Ordinary Time
-An inscription stone reused in a wall in Edinburgh, Scotland gives thanks to God
Last Saturday night I went to a concert at Iroquois Amphitheater with my sister and her family. It was a fairly ordinary summer’s night, for any year before last year. But as I wrestled with the fight or flight instinct that now comes with being at the front of a crowd of 2,000 unmasked people belting out lyrics and cheering, it did not feel ordinary at all. And yet it did too somehow. The evening ended with everyone on their feet shouting and clapping, us applauding the band and them applauding us. It was only the 3rd live show they had played since February of 2020, and since my brother-in-law is a huge JJ Grey and Mofro fan we were close enough to see the occasional tear on a band member’s cheek.

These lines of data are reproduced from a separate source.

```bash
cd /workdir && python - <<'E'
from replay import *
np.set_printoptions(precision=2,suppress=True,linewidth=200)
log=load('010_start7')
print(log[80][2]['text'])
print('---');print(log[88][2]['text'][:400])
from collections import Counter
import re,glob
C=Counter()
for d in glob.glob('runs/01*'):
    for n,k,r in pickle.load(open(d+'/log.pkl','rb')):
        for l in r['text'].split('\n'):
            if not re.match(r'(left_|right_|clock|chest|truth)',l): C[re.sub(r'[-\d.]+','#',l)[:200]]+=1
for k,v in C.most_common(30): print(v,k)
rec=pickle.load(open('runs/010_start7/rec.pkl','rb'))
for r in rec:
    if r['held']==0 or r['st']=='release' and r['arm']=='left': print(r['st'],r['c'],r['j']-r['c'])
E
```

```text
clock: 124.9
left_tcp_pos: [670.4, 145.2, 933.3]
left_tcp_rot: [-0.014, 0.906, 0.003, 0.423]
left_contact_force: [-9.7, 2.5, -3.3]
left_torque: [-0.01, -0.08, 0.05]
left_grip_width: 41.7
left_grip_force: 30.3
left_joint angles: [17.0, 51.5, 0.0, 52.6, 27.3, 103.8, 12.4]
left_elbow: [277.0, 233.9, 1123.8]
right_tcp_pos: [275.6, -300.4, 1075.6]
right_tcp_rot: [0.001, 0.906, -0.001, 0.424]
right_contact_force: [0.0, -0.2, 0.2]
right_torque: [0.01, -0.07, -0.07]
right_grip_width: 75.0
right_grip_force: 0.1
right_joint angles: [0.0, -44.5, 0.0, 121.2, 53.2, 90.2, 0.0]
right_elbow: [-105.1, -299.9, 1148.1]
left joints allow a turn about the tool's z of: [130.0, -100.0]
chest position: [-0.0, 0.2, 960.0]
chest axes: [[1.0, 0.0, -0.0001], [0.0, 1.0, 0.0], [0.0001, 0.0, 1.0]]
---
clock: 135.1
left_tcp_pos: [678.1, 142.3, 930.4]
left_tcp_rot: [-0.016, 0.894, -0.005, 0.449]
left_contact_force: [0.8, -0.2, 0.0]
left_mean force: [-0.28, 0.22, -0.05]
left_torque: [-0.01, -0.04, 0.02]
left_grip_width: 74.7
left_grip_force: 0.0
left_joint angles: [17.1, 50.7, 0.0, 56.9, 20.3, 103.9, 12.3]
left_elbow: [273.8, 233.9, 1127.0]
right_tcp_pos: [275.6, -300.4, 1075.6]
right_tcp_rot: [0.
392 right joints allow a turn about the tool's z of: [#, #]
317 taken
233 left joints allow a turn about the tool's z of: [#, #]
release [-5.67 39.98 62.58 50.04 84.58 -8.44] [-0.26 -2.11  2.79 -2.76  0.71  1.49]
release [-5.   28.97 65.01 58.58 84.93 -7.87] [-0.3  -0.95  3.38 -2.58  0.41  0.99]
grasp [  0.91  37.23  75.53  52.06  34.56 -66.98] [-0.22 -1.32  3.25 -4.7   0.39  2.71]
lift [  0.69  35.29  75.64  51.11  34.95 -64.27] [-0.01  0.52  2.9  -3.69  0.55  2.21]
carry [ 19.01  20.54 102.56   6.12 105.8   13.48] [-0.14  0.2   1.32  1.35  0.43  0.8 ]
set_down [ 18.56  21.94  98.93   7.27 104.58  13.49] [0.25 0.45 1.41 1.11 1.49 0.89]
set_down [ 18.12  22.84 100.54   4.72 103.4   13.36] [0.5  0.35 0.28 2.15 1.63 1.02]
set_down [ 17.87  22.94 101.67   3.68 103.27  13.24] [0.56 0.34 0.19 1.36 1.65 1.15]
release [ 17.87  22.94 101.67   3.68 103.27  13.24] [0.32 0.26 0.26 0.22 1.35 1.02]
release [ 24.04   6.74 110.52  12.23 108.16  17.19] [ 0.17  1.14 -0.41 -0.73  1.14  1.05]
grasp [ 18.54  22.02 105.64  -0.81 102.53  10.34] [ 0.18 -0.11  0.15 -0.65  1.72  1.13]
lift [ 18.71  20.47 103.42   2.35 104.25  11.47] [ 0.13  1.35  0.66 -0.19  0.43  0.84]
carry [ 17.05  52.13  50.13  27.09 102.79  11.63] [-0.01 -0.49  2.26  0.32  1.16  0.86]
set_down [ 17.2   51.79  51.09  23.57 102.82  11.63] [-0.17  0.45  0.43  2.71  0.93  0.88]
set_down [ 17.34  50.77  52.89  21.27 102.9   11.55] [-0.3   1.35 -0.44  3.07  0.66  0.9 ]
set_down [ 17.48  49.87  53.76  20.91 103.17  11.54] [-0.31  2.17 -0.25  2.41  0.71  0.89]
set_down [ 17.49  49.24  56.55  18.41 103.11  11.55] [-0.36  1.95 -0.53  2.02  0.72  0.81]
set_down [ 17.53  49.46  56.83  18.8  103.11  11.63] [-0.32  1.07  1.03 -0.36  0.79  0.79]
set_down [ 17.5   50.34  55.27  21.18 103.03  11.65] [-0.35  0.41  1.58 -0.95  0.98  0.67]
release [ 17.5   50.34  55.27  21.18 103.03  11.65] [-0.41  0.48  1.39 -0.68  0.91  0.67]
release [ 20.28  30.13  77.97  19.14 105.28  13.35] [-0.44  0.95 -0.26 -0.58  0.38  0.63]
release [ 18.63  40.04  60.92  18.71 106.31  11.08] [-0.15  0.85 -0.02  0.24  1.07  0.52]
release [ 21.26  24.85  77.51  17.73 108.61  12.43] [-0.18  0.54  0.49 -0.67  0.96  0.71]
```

Gratitude. We are called to live lives of gratitude as Christians, knowing that every moment is a gift from God. For as Lin Manuel Miranda wrote, “Here, nothing is promised. Not one day.” But this Ordinary Time, this summer, things that I would ordinarily have done without thinking about it much come with both residual fear and immense gratitude. I’m hoping the fear eventually recedes, but I pray that the gratitude remains. That I never again take the “ordinary” for granted.
In church speak, though, “Ordinary Time” doesn’t mean plain or undistinguished. It comes from the Latin ordo, to put in rows, to count. It’s what we call the weeks of the church year that have numbers instead of names, like Christmas or Lent have. This coming week is the 15th Week of Ordinary Time. The 1st week was the one following the end of the Christmas Season in January. The counting stopped with the 1st Sunday of Lent and resumed with the week after Pentecost. We’ll be in Ordinary Time now up until the 1st Sunday of Advent. And I’m praying for it to be filled with ordinary times like last Saturday. An Ordinary Time filled with gratitude.
We have greetings for Christmas and Easter. I think Ordinary Time deserves one this summer. Happy 15th Week everybody!